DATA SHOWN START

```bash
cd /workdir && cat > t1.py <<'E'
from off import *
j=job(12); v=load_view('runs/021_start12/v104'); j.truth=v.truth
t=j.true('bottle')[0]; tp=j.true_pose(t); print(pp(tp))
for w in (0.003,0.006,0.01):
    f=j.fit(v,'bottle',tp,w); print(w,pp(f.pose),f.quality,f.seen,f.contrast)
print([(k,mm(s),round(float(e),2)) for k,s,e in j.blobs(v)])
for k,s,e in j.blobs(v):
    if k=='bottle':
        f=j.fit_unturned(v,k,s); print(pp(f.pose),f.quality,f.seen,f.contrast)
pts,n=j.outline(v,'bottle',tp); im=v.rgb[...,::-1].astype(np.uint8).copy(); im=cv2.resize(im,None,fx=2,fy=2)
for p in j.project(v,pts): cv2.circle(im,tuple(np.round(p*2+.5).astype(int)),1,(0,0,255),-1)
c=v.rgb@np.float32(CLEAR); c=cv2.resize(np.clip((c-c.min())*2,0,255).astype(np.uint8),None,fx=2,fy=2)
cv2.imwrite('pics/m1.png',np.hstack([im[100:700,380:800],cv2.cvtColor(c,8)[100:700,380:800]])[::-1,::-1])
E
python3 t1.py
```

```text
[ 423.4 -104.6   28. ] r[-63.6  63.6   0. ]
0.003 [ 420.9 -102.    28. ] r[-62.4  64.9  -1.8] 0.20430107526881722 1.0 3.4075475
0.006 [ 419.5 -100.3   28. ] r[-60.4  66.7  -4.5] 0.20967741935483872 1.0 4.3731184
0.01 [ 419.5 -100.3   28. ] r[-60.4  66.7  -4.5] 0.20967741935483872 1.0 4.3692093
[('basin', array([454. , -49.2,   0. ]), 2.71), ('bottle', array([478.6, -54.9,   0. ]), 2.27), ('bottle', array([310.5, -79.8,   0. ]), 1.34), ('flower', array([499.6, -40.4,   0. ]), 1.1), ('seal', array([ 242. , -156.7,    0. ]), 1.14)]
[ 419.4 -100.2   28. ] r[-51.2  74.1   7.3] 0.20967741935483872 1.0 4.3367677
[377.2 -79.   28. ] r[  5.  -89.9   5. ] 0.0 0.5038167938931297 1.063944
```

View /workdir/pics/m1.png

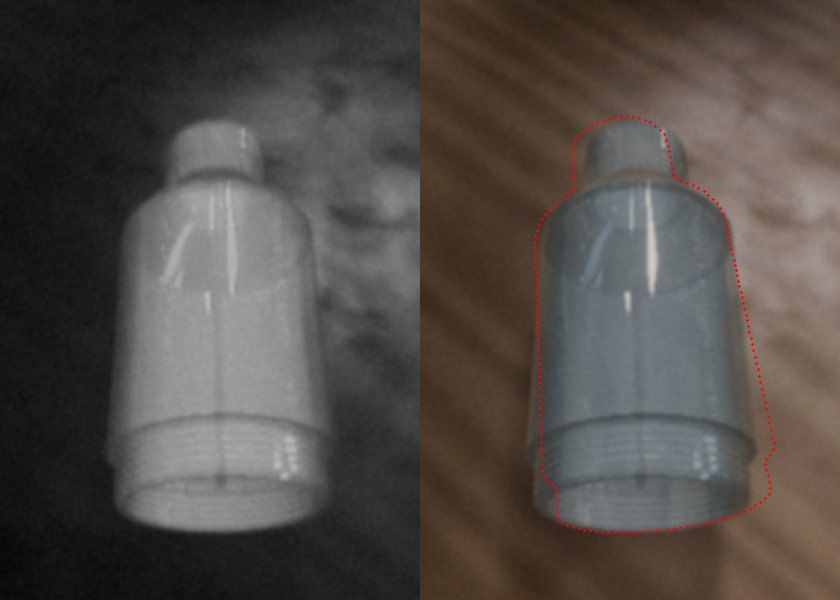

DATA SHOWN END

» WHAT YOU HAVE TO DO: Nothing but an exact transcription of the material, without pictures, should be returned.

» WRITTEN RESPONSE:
```bash
cd /workdir && cat > t1.py <<'E'
from off import *
j=job(12); v=load_view('runs/021_start12/v104'); j.truth=v.truth
t=j.true('bottle')[0]; tp=j.true_pose(t); print(pp(tp))
for w in (0.003,0.006,0.01):
    f=j.fit(v,'bottle',tp,w); print(w,pp(f.pose),f.quality,f.seen,f.contrast)
print([(k,mm(s),round(float(e),2)) for k,s,e in j.blobs(v)])
for k,s,e in j.blobs(v):
    if k=='bottle':
        f=j.fit_unturned(v,k,s); print(pp(f.pose),f.quality,f.seen,f.contrast)
pts,n=j.outline(v,'bottle',tp); im=v.rgb[...,::-1].astype(np.uint8).copy(); im=cv2.resize(im,None,fx=2,fy=2)
for p in j.project(v,pts): cv2.circle(im,tuple(np.round(p*2+.5).astype(int)),1,(0,0,255),-1)
c=v.rgb@np.float32(CLEAR); c=cv2.resize(np.clip((c-c.min())*2,0,255).astype(np.uint8),None,fx=2,fy=2)
cv2.imwrite('pics/m1.png',np.hstack([im[100:700,380:800],cv2.cvtColor(c,8)[100:700,380:800]])[::-1,::-1])
E
python3 t1.py
```

```text
[ 423.4 -104.6   28. ] r[-63.6  63.6   0. ]
0.003 [ 420.9 -102.    28. ] r[-62.4  64.9  -1.8] 0.20430107526881722 1.0 3.4075475
0.006 [ 419.5 -100.3   28. ] r[-60.4  66.7  -4.5] 0.20967741935483872 1.0 4.3731184
0.01 [ 419.5 -100.3   28. ] r[-60.4  66.7  -4.5] 0.20967741935483872 1.0 4.3692093
[('basin', array([454. , -49.2,   0. ]), 2.71), ('bottle', array([478.6, -54.9,   0. ]), 2.27), ('bottle', array([310.5, -79.8,   0. ]), 1.34), ('flower', array([499.6, -40.4,   0. ]), 1.1), ('seal', array([ 242. , -156.7,    0. ]), 1.14)]
[ 419.4 -100.2   28. ] r[-51.2  74.1   7.3] 0.20967741935483872 1.0 4.3367677
[377.2 -79.   28. ] r[  5.  -89.9   5. ] 0.0 0.5038167938931297 1.063944
```

View /workdir/pics/m1.png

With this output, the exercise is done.